The company is vertically integrated. In addition to producing solid hardwood flooring in Kentucky and engineered hardwood in Crossville, Tennessee, the company also owns a sawmill, drying kilns, a pellet mill and much of the land that grows the trees. Most of the lumber that the firm uses comes from within a 100-mile radius of Somerset. All of the company’s products are made in the U.S., and it employs 800 people at its six facilities.

Part of Somerset’s success comes from a disciplined channel strategy. Somerset chooses not to sell to the home centers, it refuses to sell around its own loyal distributors, and it won’t sell via the Internet. It does have some unbranded business, but those products are also only sold through distribution.

Every step of the process from live tree to boxed flooring is controlled by the company. When Somerset first entered the engineered hardwood business, it sourced the products from China, but quickly shifted that business to a former cabinet factory in Crossville, Tennessee that it was able to purchase in 2008, during this last economic downturn. 

There is also discipline in what the company chooses to make. Its thinnest engineered product is 1/2" thick, and all of its veneers are thick as well. The only plywood core that the company uses for its engineered flooring is 7-ply Baltic birch. It only sells species that are grown in the Appalachian region, and it doesn’t produce any handscraped products. Its finish vendor, which supplies most of the other U.S. producers, says that Somerset uses more finish per square foot of product than any of its other customers. And thicker finish results in fewer claims.

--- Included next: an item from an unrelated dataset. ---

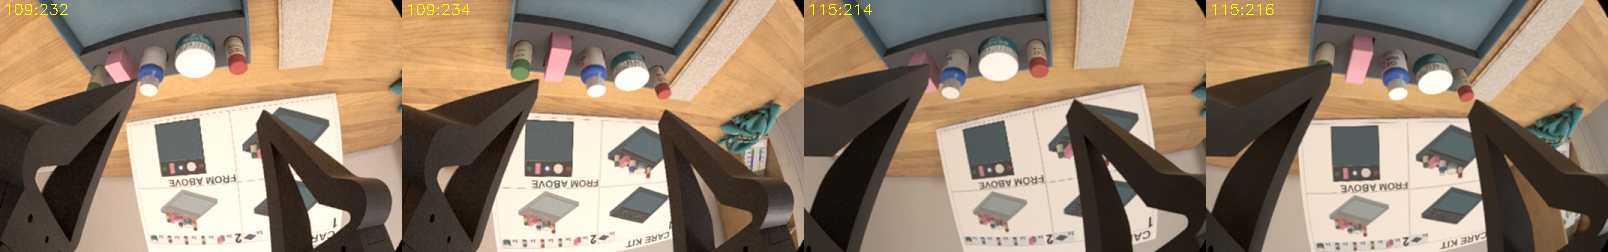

During the warmer summer months, Somerset has learned to fully utilize the natural resources of the Lake Cumberland area by allowing distributors to invite their retail customers down for plant tour. Prior to the tour, the whole group takes an evening excursion on the company’s massive houseboat. Dinner is served while slowly cruising the lake, viewing the bald eagles that live in area, and both Somerset and its distributors get to know the retailers better. When the tour starts the next day, everyone has gotten a healthy dose of Southern hospitality from the host, and all of the retailers have learned from each other as well.

JULY’S RETAIL SURVEY
Next month we will be publishing the results of our annual retail survey. We’ve just finished conducting the research and I’ve been poring over the results with great interest. I don’t want to give away any of the findings in advance, but we are encouraged by the level of participation and the enthusiasm we see in the results.